Two Khmer Rouge leaders have denied any guilt as their trial concludes. The hybrid national and United Nations tribunal was set up in 2006 to try perpetrators for the worst crimes under Pol Pot's ultra-Maoist regime.

https://p.dw.com/p/1A9Rp
Former Khmer Rouge leader ''Brother Number Two'' Nuon Chea (C), is seen at the Extraordinary Chambers in the Courts of Cambodia (ECCC), in the outskirts of Phnom Penh in this handout picture (Photo: REUTERS/Mark Peters/ ECCC/Handout via Reuters)
Image: Reuters

Nuon Chea (pictured), known as Pol Pot's Brother No. 2 and the regime's chief ideologist, and former Khmer Rouge head of state Khieu Samphan, claimed the court could not hold them responsible for crimes that occurred under the regime. On trial for almost two years now, Nuon Chea, 87, and Khieu Samphan, 82, face charges of crimes against humanity and genocide between 1975 and 1979, when 1.7 million people met their deaths by execution, overwork or starvation.

"I didn't have any knowledge of the crimes committed," Nuon Chea told the court, asking for acquittal and claiming he only learned of atrocities after the government's fall. "Nonetheless I would like to express my deepest remorse and moral responsibility to the victims and Cambodian people who suffered," he added, admitting some fault because "loose and untidy control" within the regime allowed "treacherous subordinates" to commit atrocities.

Thursday marked the final day of the landmark trial, in which four defendants had initially faced prosecution, and throughout which many feared that the aging leaders would not live to see a verdict, expected early next year. Former foreign minister Ieng Sary died earlier this year and advanced dementia left his wife, Ieng Thirith, unfit for trial due to advanced dementia. Khmer Rouge leader Pol Pot died in 1998.

'Peace and prosperity'

For his part Khieu Samphan said he had only wanted "peace and prosperity for Cambodia."

"It's easy to say that I should have known everything," he said. "Do you really think that that was what I wanted to happen to my people?"

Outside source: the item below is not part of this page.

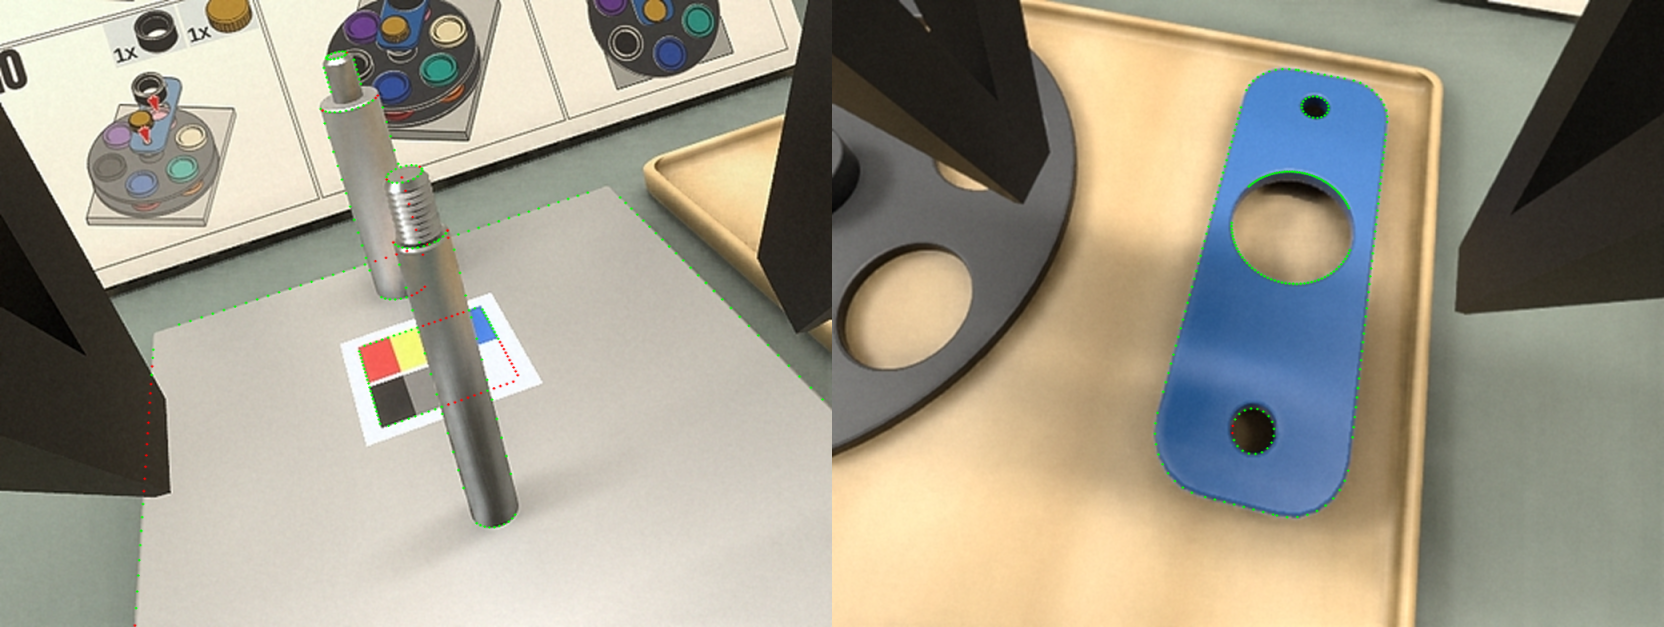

The tribunal, launched in 2006, so far has convicted only one defendant, Khmer Rouge prison director Kaing Guek Eav, who had his sentence extended to life imprisonment in 2011. The present trial has focused on the forced movement of people and excludes some of the gravest charges related to genocide, detention centers and killings. The next trial will begin as soon as possible, but the tribunal has not set a date.